A socióloga insiste “numa verdadeira inclusão” dos moradores: a mistura dentro do mesmo edifício. “Na maioria parte dos problemas, bastava que quem decide fosse à Alta ouvir as pessoas”. Ninguém o faz, reclama. Propõe: os técnicos sociais e responsáveis devem deslocar-se ao local mensalmente e “sentir o território”, e podem ser criadas equipas multidisciplinares para motorização social do território.
“Sensação de estar longe” nunca desapareceu
A revisão do plano de urbanização, feito há cinco anos, estendeu a conclusão do projecto até 2030. São esperados 20 mil novos moradores. Em 2035, a SGAL prevê que "tudo esteja em funcionamento". Uma previsão ainda "ambiciosa", considerou o administrador António Sousa Fernandes, que depende tanto da SGAL e da Câmara, como de investidores externos.
Ana Verónica Neves duvida que o isolamento desapareça por intervenção de privados. É preciso baixar os preços, diz. “Ninguém quer agora construir ali”. É uma questão de estigma. “a Alta de Lisboa não é insegura”, garante a socióloga, “mas essa é a imagem que existe”. Uma questão “difícil de gerir”, admite Miguel Lobo, director Comercial e Marketing da SGAL. Lobo garante que não é intenção da empresa tornar a “Alta numa zona premium", mas ainda há muito a fazer”.
O sector terciário está em falta. A maioria das lojas estão vazias.

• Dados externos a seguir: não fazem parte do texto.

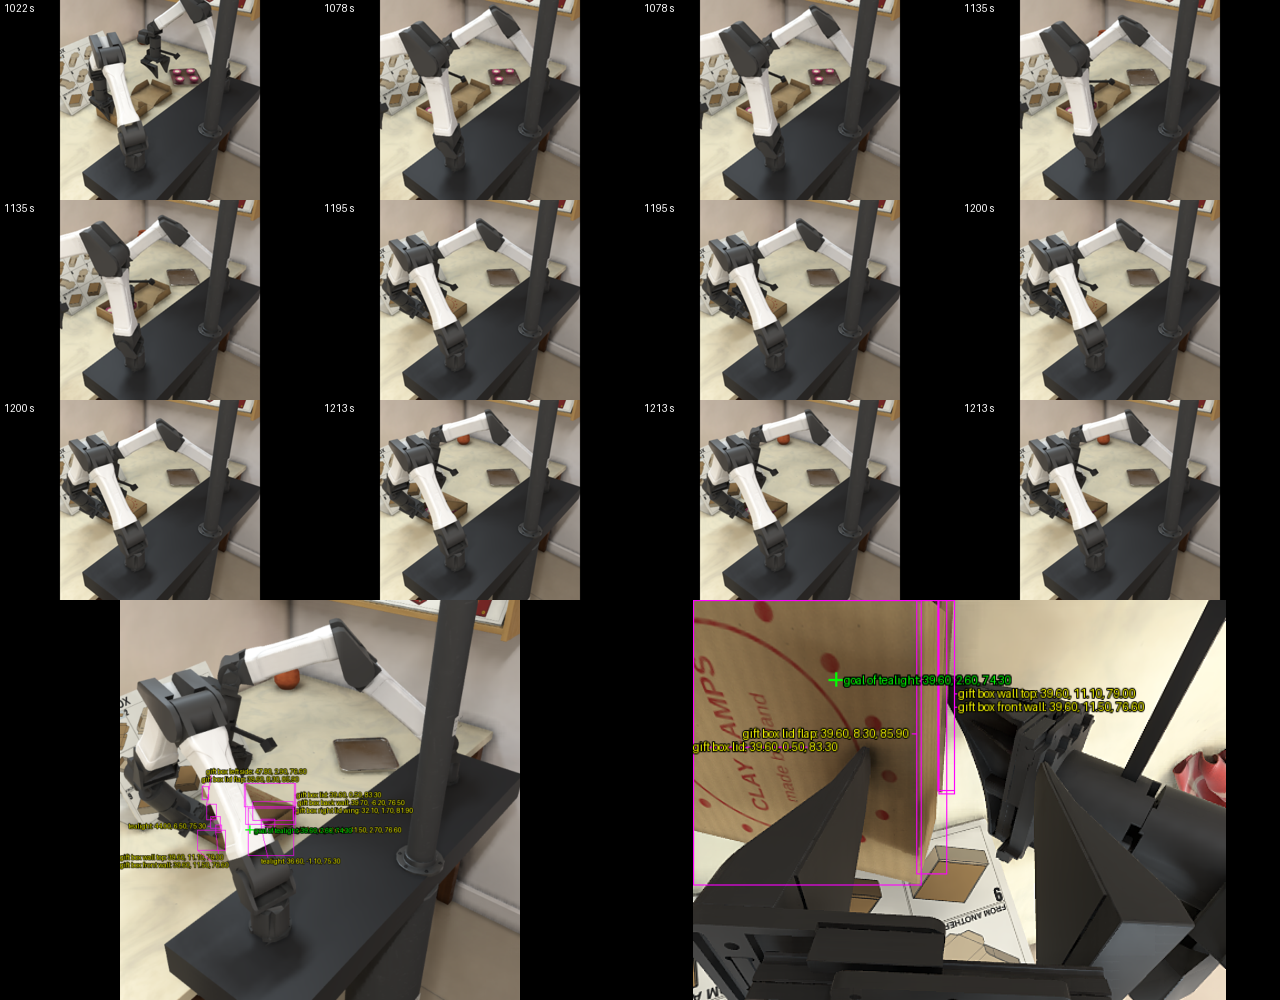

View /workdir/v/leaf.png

O plano de urbanização definia como equipamento âncora um centro comercial, que atraísse visitantes, dinamizasse a economia local e fixasse população, mas a SGAL abre a possibilidade de rever essa questão já em 2018. Gonçalo Antunes olha no mesmo sentido: um equipamento comercial destas dimensões "já não fará o mesmo sentido que fazia nos anos 90 e 2000, quando os shoppings era verdadeiros pólos de atracção". A associação de moradores propõe, ao invés, uma ideia âncora: a Alta de Lisboa como zona privilegiada de incubadoras de empresas e startups.
Se nos anos 80, o plano queria “pôr um elástico nesta zona da cidade e a aproximar do centro”, nas palavras de Manuel Salgado, hoje o desígnio pouco mudou: é preciso “assegurar a continuidade não só do bairro, mas da cidade”. “A sensação de estar longe” nunca desapareceu, garante José Almeida, também ele morador, nascido na Musgueira. "Quem vive aqui todo o ano fica com a ideia de que está isolado de qualquer coisa".
O metro é uma questão essencial: nem a SGAL nem a associação de moradores desistem. “Não faz sentido que a Alta não tenha metropolitano. Não faz sentido a volta que se dá à cidade para ir o aeroporto, uma ligação que se faria em poucos minutos”, advoga Miguel Lobo.
Com uma rede suficiente, a “Alta de Lisboa pode mesmo alavancar o desenvolvimento de espaços adjacentes”, acredita Gonçalo Antunes. O vereador Manuel Salgado vê na mesma grandeza a oportunidade que a Alta de Lisboa representa no combate a alguns problemas do município, com a especulação imobiliária à cabeça. “A Alta pode ser um volante para controlar os preços”, dada a disponibilidade de espaço para construção, que permite aumentar a oferta de alojamento na cidade.
“Há muito” que a associação de moradores diz que deixou de reivindicar investimento financeiro. Pede para a Alta "investimento de recursos e de empenho". Mas a "Alta não está na moda ainda".